You were probably taught at school that 22/7 is a reasonable approximation to π. Maybe you were even taught that 355/113 was a better one. You were unlikely to have been taught how π is actually calculated. You could draw a circle and measure the circumference, but that is very hard to do accurately.

Luckily maths comes to the rescue. There are 100s of formulae for calculating π, but the simplest one I know of is this:

\begin{equation*}
\frac{\pi}{4} = 1 - \frac{1}{3} + \frac{1}{5} - \frac{1}{7} + \frac{1}{9} - \frac{1}{11} + \frac{1}{13} - \frac{1}{15} + \frac{1}{17} - \cdots
\end{equation*}

This is known as Gregory's Series (or sometimes the Leibnitz formula) for π. That ... stands for keep going forever. To make the next term in the series, alternate the sign, and add 2 to the denominator of the fraction, so + 1/19 is next then - 1/21 etc.

To see why this is true, we need to look at the Leibnitz formula for arctan (or tan⁻¹). This is:

\begin{equation*}
arctan(x) = x - \frac{x^3}{3} + \frac{x^5}{5} - \frac{x^7}{7} + \frac{x^9}{9} - \cdots ( -1 <= x <= 1 )
\end{equation*}

Note that the result of arctan(x) is in radians. I'm not going to prove that formula here as it involves calculus, but you can see a proof of the arctan formula if you want.

arctan is the inverse of tan, so arctan(tan(x)) = x. tan(x) is the familiar (hopefully) ratio of the opposite and adjacent sides of a right angled triangle and how that relates to the angle.

If we set the angle to 45°, which is π/4 radians, then:

   tan(45°) = 1
⇒ tan(π/4) = 1
⇒ arctan(1) = π/4

which when substituted in the above becomes:

\begin{equation*}
\frac{\pi}{4} = 1 - \frac{1}{3} + \frac{1}{5} - \frac{1}{7} + \frac{1}{9} - \cdots
\end{equation*}

This may be the simplest infinite series formula for π but it has the disadvantage that you'll need to add up a great number of terms to get an acceptably accurate answer.

Here is a bit of python to calculate it (pi_gregory.py):

import math

def pi_gregory(n):
    """
    Calculate n iterations of Gregory's series
    """
    result = 0
    divisor = 1
    sign = 1
    for i in range(n):
        result += sign / divisor
        divisor += 2
        sign = -sign
    return 4 * result

def main():
    """
    Try Gregory's series
    """
    for log_n in range(1,8):
        n = 10**log_n
        result = pi_gregory(n)
        error = result - math.pi
        print("%8d iterations %.10f error %.10f" % (n, result, error))
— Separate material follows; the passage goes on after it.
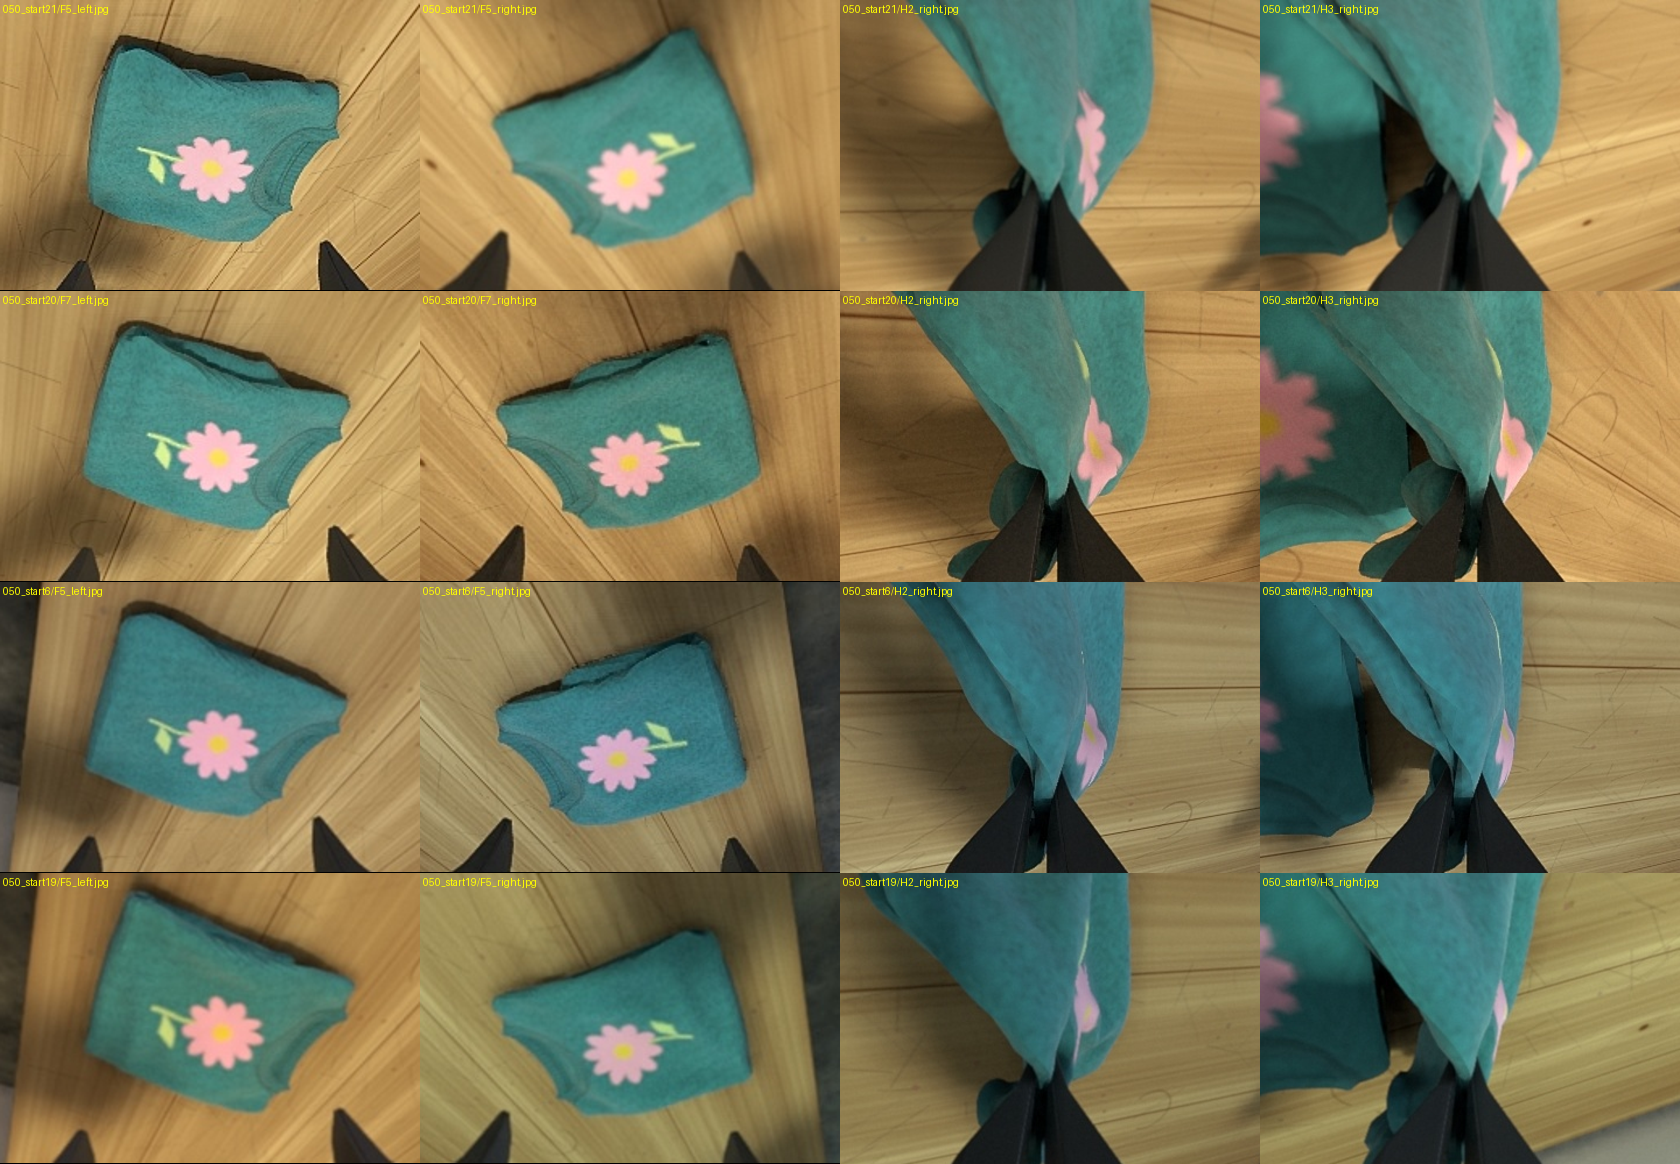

if __name__ == "__main__":
    main()

All the important stuff happens in pi_gregory and hopefully you'll see how that relates to the infinite series for arctan. Note the trick of keeping the sign of the term in a variable as 1 or -1 and then multiplying by this. This is a common trick, easier to write than an if statement and probably faster.

The program above prints:

Iterations Result Error
10 3.0418396189 -0.0997530347
100 3.1315929036 -0.0099997500
1000 3.1405926538 -0.0009999997
10000 3.1414926536 -0.0001000000
100000 3.1415826536 -0.0000100000
1000000 3.1415916536 -0.0000010000
10000000 3.1415925536 -0.0000001000

That looks like our old friend π doesn't it! However you can see that it takes 10 times as many iterations to add another decimal place of accuracy to the result. That isn't going to get us even 10 decimal places in a reasonable length of time... We'll have to get a bit cleverer. (If the program printed out something very different then you need to run it with python 3 not python 2 see the introduction.) You can also see something very odd in the error terms - the result is correct to 10 decimal places, all except for one digit. This is a known oddity and you can read up about it The Leibniz formula for pi .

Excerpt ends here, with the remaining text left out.